D’autre part, il résulte de l’instruction et en particulier du procès-verbal de constat dressé par un commissaire de justice le 6 novembre 2025 et des divers rapports d’incident des agents de sécurité versés à l’instance, que de nombreux matelas sont posés sur le sol dans quatre salles de réunion, dans des couloirs et devant des issues de secours et que des extincteurs sont rendus inutilisables. Il résulte également de l’instruction que les lieux occupés, où ne sont à disposition que sept toilettes et lavabos, sans douche et sans espace cuisine accessible, ne sont ni conçus, ni destinés à l’habitation et que des tentatives d’intrusion ont eu lieu. Il résulte ainsi de l’instruction que les modalités d’occupation des lieux en cause ne permettent pas que soient assurées des conditions d’hygiène minimum et portent atteinte à la salubrité et la sécurité publiques ainsi qu’à la sécurité des occupants eux-mêmes et des agents travaillant au sein des locaux. Enfin, les conditions de sécurité d’un établissement recevant du public n’étant plus assurées, le département d’Ille-et-Vilaine a été contraint d’interdire l’accès de l’ESC au public, entraînant une forte dégradation du fonctionnement des services publics sociaux qu’il héberge. Par suite, la mesure sollicitée par le département d’Ille-et-Vilaine présente un caractère d’urgence et d’utilité.
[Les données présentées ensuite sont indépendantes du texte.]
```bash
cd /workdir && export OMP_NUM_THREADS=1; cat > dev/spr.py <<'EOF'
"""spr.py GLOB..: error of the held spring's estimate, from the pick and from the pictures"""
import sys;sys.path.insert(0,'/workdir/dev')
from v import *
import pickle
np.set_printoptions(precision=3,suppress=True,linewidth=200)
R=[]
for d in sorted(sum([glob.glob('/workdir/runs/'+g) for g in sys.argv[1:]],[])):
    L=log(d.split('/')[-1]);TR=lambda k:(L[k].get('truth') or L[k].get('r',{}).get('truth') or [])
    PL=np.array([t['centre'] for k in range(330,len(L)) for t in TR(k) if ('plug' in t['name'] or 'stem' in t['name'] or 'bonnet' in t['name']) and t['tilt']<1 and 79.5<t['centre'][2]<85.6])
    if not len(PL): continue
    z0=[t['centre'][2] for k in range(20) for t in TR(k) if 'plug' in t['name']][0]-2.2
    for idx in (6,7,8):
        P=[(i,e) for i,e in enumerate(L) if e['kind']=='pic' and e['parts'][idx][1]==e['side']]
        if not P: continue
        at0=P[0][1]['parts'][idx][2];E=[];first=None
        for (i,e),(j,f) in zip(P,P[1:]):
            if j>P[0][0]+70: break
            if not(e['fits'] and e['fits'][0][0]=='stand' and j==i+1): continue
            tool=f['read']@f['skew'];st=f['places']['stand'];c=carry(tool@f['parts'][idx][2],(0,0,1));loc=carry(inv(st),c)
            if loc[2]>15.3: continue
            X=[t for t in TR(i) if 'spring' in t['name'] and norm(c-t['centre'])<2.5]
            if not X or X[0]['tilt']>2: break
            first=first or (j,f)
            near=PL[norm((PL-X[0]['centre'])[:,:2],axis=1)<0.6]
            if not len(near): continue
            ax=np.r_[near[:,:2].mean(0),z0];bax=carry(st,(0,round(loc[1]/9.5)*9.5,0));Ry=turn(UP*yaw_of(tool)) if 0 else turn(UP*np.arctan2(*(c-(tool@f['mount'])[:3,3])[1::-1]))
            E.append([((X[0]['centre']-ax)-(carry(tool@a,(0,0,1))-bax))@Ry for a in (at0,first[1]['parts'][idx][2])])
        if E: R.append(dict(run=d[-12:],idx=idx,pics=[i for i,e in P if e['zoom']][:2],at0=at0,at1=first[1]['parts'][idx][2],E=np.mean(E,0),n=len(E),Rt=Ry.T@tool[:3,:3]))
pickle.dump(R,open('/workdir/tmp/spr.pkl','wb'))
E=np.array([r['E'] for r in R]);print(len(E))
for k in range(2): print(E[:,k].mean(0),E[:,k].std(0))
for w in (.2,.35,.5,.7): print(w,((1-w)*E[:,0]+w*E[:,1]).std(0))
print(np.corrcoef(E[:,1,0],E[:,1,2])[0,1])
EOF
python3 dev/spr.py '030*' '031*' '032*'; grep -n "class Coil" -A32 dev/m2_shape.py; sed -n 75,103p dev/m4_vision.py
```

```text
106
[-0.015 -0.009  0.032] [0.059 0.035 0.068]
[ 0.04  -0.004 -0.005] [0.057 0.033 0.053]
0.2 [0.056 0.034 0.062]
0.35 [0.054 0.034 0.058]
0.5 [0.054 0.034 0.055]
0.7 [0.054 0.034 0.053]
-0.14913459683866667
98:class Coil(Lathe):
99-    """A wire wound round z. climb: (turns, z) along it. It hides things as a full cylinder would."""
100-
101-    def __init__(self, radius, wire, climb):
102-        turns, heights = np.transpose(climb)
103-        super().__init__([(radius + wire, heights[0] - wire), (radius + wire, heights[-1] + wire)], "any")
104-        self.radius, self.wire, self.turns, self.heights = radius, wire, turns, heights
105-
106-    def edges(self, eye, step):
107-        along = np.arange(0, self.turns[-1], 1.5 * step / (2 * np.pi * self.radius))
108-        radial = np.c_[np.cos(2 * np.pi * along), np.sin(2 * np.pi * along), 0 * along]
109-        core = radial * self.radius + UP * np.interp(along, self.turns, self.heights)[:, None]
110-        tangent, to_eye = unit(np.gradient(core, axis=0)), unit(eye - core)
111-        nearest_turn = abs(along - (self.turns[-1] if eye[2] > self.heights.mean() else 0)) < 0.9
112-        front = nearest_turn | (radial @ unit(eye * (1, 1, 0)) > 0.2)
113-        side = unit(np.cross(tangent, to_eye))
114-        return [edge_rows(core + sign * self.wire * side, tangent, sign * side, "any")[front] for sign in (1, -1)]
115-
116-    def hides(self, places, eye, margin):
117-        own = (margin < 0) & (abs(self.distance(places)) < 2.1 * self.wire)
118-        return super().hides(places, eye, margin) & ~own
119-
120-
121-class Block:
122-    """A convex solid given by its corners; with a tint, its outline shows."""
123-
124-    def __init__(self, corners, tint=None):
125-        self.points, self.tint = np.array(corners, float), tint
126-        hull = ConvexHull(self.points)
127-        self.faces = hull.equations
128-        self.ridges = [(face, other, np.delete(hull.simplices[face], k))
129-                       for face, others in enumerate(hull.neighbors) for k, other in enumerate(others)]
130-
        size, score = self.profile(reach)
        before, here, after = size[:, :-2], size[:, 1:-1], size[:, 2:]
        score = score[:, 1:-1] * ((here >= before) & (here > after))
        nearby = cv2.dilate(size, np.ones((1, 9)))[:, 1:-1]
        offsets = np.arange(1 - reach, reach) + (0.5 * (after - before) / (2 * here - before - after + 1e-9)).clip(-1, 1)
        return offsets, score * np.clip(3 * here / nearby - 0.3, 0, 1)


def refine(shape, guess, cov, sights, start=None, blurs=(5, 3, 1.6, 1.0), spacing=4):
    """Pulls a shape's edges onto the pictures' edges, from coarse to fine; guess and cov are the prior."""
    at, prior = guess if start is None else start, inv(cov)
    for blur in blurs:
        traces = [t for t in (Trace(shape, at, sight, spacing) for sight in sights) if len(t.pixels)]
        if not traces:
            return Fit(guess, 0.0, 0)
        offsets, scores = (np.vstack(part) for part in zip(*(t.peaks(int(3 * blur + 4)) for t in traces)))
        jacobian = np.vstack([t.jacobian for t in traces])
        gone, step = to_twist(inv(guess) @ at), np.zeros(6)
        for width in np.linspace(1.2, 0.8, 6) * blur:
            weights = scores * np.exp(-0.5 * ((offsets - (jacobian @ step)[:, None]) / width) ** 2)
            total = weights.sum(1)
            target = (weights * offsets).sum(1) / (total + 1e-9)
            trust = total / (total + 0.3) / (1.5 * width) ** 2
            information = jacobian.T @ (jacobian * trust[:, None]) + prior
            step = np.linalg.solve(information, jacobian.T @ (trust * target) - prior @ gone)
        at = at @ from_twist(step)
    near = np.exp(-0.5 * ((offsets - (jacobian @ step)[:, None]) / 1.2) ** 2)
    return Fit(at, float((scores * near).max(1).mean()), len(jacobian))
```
Il résulte de tout ce qui précède qu’il y a lieu de faire droit à la demande du département d’Ille-et-Vilaine et d’enjoindre à tous les occupants sans droit ni titre présents dans les locaux de l’ESC « Simone Iff » situés 12 bis rue Guy Ropartz à Rennes, de quitter les lieux, avec leurs effets personnels, au plus tard le mercredi 3 décembre 2025 à midi, pour permettre, dans cet intervalle, aux interessés de prendre toutes dispositions utiles pour organiser leur départ et, le cas échéant, solliciter le bénéfice du droit à l’hébergement d’urgence dans les conditions fixées par les dispositions des articles L. 345-2 et suivants du code de l’action sociale et des familles. À défaut pour les intéressés de déférer à cette injonction, le département d’Ille-et-Vilaine pourra, passé ce délai, y faire procéder d’office, au besoin avec le concours de la force publique.
O R D O N N E :
Article 1er : Il est enjoint à tous les occupants sans droit ni titre de l’espace social commun « Simone Iff », situé 12 bis rue Guy Ropartz à Rennes, de libérer les lieux avant le mercredi 3 décembre 2025 à midi avec leurs effets personnels. À défaut pour les intéressés de déférer à cette injonction, le département d’Ille-et-Vilaine pourra, passé ce délai, y faire procéder d’office, au besoin avec le concours de la force publique.
Article 2 : La présente ordonnance sera notifiée au département d’Ille-et-Vilaine et à tous les occupants sans droit ni titre de l’immeuble mentionné à l’article 1er.
Copie de la présente ordonnance sera adressée, pour information, au préfet d’Ille-et-Vilaine.
Fait à Rennes, le 20 novembre 2025.
Le juge des référés,
signé
N. TronelLe greffier,
signé
N. Josserand
La République mande et ordonne au ministre de l’intérieur en ce qui le concerne ou à tous commissaires de justice à ce requis en ce qui concerne les voies de droit commun, contre les parties privées, de pourvoir à l’exécution de la présente décision.